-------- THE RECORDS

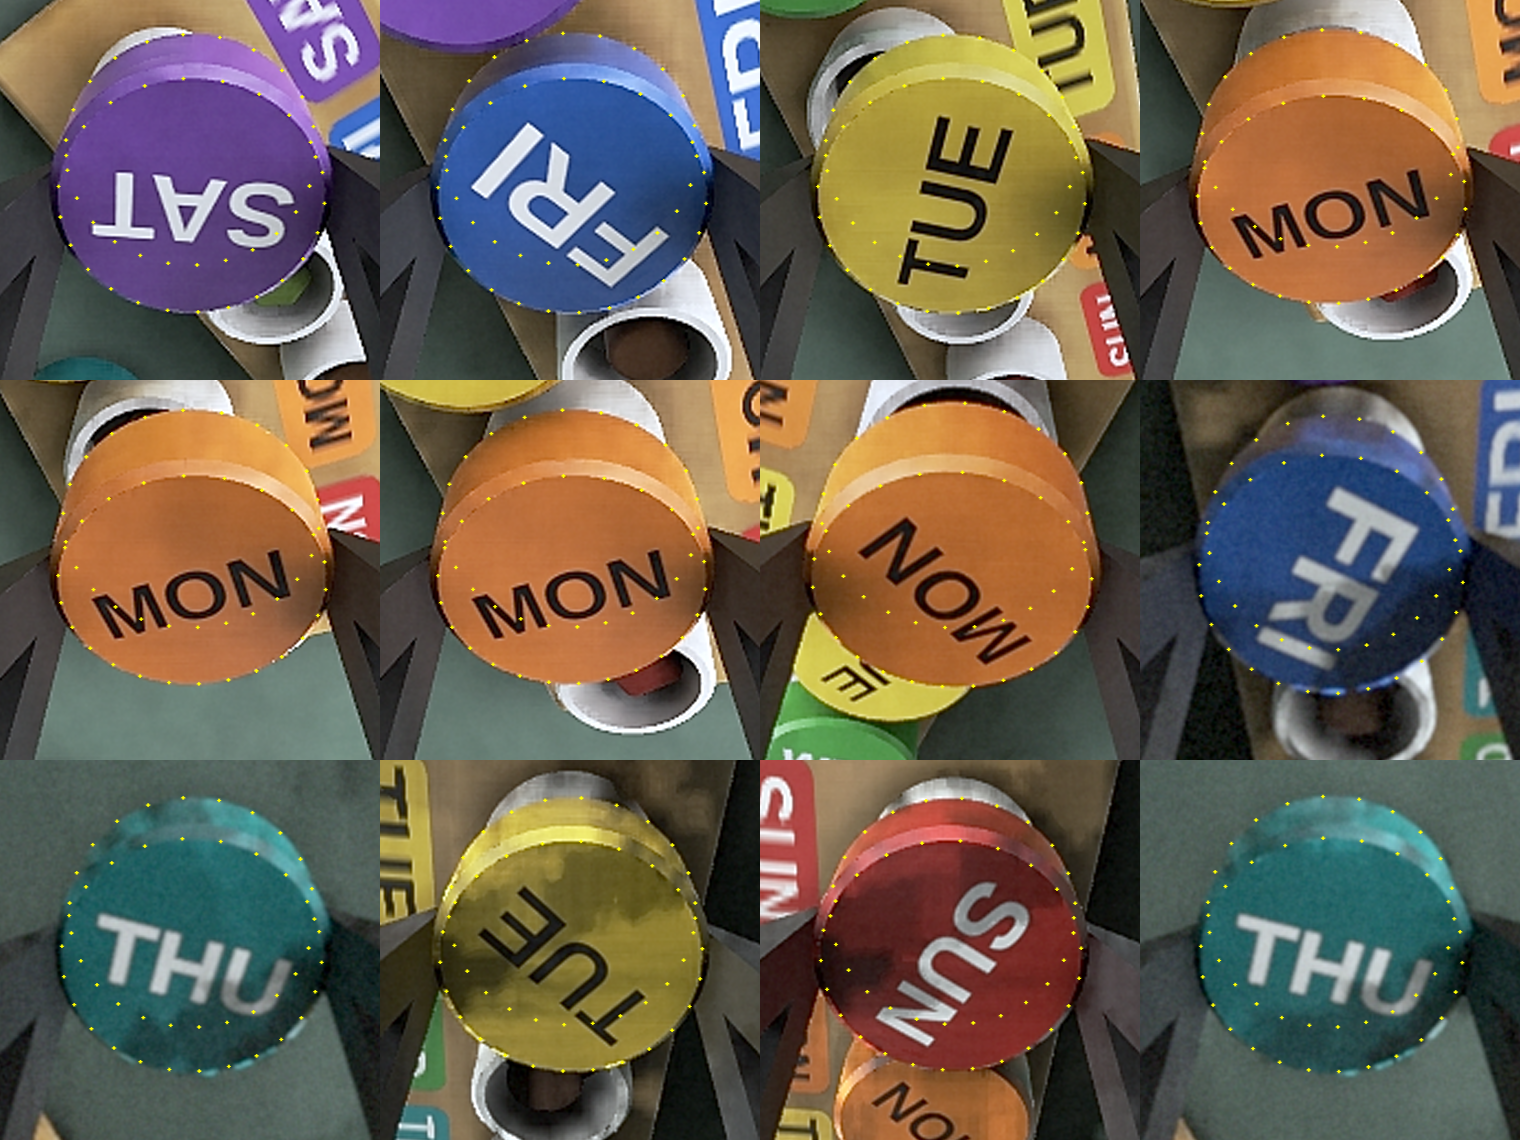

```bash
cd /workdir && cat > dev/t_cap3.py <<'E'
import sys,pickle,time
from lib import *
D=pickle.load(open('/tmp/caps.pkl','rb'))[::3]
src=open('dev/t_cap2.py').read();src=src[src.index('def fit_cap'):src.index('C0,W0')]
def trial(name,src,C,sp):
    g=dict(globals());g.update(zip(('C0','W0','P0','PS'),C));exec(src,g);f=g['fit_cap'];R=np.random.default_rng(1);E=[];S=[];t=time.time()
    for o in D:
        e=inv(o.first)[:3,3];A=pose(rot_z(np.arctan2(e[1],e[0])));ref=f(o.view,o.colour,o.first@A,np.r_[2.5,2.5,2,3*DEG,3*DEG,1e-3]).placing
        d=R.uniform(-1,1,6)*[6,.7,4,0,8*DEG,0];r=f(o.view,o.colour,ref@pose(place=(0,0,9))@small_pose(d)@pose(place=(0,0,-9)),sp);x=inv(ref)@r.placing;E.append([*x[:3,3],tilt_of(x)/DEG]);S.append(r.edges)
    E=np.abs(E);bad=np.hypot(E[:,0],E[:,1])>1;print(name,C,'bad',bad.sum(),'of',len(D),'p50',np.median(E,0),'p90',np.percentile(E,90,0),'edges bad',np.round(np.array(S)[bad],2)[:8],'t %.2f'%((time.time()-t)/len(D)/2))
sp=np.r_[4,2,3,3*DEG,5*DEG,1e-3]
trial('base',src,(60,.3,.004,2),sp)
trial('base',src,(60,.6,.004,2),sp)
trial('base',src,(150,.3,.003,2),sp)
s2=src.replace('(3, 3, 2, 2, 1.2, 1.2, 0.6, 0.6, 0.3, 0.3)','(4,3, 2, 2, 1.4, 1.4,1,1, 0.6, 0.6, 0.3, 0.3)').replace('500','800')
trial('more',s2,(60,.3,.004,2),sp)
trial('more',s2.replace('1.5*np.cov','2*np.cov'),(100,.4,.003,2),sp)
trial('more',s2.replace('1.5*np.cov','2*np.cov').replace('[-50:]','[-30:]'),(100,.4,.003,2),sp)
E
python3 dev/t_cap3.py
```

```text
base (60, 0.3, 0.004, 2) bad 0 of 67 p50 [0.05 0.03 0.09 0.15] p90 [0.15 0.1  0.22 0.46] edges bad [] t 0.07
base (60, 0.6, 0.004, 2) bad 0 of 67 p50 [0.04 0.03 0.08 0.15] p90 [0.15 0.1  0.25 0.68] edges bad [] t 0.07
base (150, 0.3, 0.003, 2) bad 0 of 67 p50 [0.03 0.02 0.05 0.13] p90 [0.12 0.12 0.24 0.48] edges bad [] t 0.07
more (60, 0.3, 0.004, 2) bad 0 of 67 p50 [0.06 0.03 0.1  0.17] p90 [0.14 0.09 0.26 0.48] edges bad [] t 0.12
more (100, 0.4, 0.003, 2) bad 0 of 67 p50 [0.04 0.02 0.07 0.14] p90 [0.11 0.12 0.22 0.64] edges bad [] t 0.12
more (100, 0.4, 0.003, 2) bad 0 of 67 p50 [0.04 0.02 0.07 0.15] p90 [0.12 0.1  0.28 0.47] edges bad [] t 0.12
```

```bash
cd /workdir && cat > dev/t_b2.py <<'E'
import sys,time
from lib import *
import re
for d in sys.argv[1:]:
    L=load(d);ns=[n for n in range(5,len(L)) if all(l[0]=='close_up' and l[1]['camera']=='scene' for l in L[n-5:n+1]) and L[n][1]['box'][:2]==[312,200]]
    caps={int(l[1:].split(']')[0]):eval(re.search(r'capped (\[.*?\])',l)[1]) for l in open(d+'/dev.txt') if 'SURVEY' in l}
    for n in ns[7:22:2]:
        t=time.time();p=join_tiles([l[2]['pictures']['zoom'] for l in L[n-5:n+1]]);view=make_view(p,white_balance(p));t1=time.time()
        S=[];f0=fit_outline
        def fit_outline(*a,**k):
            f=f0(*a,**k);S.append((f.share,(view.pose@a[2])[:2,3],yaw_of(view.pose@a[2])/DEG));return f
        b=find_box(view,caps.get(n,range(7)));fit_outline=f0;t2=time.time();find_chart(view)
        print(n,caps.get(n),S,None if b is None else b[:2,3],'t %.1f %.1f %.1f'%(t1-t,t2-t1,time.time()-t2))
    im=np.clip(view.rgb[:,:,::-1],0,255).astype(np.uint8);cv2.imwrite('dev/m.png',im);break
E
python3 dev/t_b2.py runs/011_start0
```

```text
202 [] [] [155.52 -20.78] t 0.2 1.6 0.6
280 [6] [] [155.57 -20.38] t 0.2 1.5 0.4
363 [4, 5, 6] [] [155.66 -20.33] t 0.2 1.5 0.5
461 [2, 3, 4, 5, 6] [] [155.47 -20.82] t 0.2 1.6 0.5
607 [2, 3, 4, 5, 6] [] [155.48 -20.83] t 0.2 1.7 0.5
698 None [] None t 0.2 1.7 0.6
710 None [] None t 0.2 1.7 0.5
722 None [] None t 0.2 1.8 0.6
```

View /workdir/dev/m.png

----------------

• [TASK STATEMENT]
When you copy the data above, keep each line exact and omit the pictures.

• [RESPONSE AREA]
```bash
cd /workdir && cat > dev/t_cap3.py <<'E'
import sys,pickle,time
from lib import *
D=pickle.load(open('/tmp/caps.pkl','rb'))[::3]
src=open('dev/t_cap2.py').read();src=src[src.index('def fit_cap'):src.index('C0,W0')]
def trial(name,src,C,sp):
    g=dict(globals());g.update(zip(('C0','W0','P0','PS'),C));exec(src,g);f=g['fit_cap'];R=np.random.default_rng(1);E=[];S=[];t=time.time()
    for o in D:
        e=inv(o.first)[:3,3];A=pose(rot_z(np.arctan2(e[1],e[0])));ref=f(o.view,o.colour,o.first@A,np.r_[2.5,2.5,2,3*DEG,3*DEG,1e-3]).placing
        d=R.uniform(-1,1,6)*[6,.7,4,0,8*DEG,0];r=f(o.view,o.colour,ref@pose(place=(0,0,9))@small_pose(d)@pose(place=(0,0,-9)),sp);x=inv(ref)@r.placing;E.append([*x[:3,3],tilt_of(x)/DEG]);S.append(r.edges)
    E=np.abs(E);bad=np.hypot(E[:,0],E[:,1])>1;print(name,C,'bad',bad.sum(),'of',len(D),'p50',np.median(E,0),'p90',np.percentile(E,90,0),'edges bad',np.round(np.array(S)[bad],2)[:8],'t %.2f'%((time.time()-t)/len(D)/2))
sp=np.r_[4,2,3,3*DEG,5*DEG,1e-3]
trial('base',src,(60,.3,.004,2),sp)
trial('base',src,(60,.6,.004,2),sp)
trial('base',src,(150,.3,.003,2),sp)
s2=src.replace('(3, 3, 2, 2, 1.2, 1.2, 0.6, 0.6, 0.3, 0.3)','(4,3, 2, 2, 1.4, 1.4,1,1, 0.6, 0.6, 0.3, 0.3)').replace('500','800')
trial('more',s2,(60,.3,.004,2),sp)
trial('more',s2.replace('1.5*np.cov','2*np.cov'),(100,.4,.003,2),sp)
trial('more',s2.replace('1.5*np.cov','2*np.cov').replace('[-50:]','[-30:]'),(100,.4,.003,2),sp)
E
python3 dev/t_cap3.py
```

```text
base (60, 0.3, 0.004, 2) bad 0 of 67 p50 [0.05 0.03 0.09 0.15] p90 [0.15 0.1  0.22 0.46] edges bad [] t 0.07
base (60, 0.6, 0.004, 2) bad 0 of 67 p50 [0.04 0.03 0.08 0.15] p90 [0.15 0.1  0.25 0.68] edges bad [] t 0.07
base (150, 0.3, 0.003, 2) bad 0 of 67 p50 [0.03 0.02 0.05 0.13] p90 [0.12 0.12 0.24 0.48] edges bad [] t 0.07
more (60, 0.3, 0.004, 2) bad 0 of 67 p50 [0.06 0.03 0.1  0.17] p90 [0.14 0.09 0.26 0.48] edges bad [] t 0.12
more (100, 0.4, 0.003, 2) bad 0 of 67 p50 [0.04 0.02 0.07 0.14] p90 [0.11 0.12 0.22 0.64] edges bad [] t 0.12
more (100, 0.4, 0.003, 2) bad 0 of 67 p50 [0.04 0.02 0.07 0.15] p90 [0.12 0.1  0.28 0.47] edges bad [] t 0.12
```

```bash
cd /workdir && cat > dev/t_b2.py <<'E'
import sys,time
from lib import *
import re
for d in sys.argv[1:]:
    L=load(d);ns=[n for n in range(5,len(L)) if all(l[0]=='close_up' and l[1]['camera']=='scene' for l in L[n-5:n+1]) and L[n][1]['box'][:2]==[312,200]]
    caps={int(l[1:].split(']')[0]):eval(re.search(r'capped (\[.*?\])',l)[1]) for l in open(d+'/dev.txt') if 'SURVEY' in l}
    for n in ns[7:22:2]:
        t=time.time();p=join_tiles([l[2]['pictures']['zoom'] for l in L[n-5:n+1]]);view=make_view(p,white_balance(p));t1=time.time()
        S=[];f0=fit_outline
        def fit_outline(*a,**k):
            f=f0(*a,**k);S.append((f.share,(view.pose@a[2])[:2,3],yaw_of(view.pose@a[2])/DEG));return f
        b=find_box(view,caps.get(n,range(7)));fit_outline=f0;t2=time.time();find_chart(view)
        print(n,caps.get(n),S,None if b is None else b[:2,3],'t %.1f %.1f %.1f'%(t1-t,t2-t1,time.time()-t2))
    im=np.clip(view.rgb[:,:,::-1],0,255).astype(np.uint8);cv2.imwrite('dev/m.png',im);break
E
python3 dev/t_b2.py runs/011_start0
```

```text
202 [] [] [155.52 -20.78] t 0.2 1.6 0.6
280 [6] [] [155.57 -20.38] t 0.2 1.5 0.4
363 [4, 5, 6] [] [155.66 -20.33] t 0.2 1.5 0.5
461 [2, 3, 4, 5, 6] [] [155.47 -20.82] t 0.2 1.6 0.5
607 [2, 3, 4, 5, 6] [] [155.48 -20.83] t 0.2 1.7 0.5
698 None [] None t 0.2 1.7 0.6
710 None [] None t 0.2 1.7 0.5
722 None [] None t 0.2 1.8 0.6
```

View /workdir/dev/m.png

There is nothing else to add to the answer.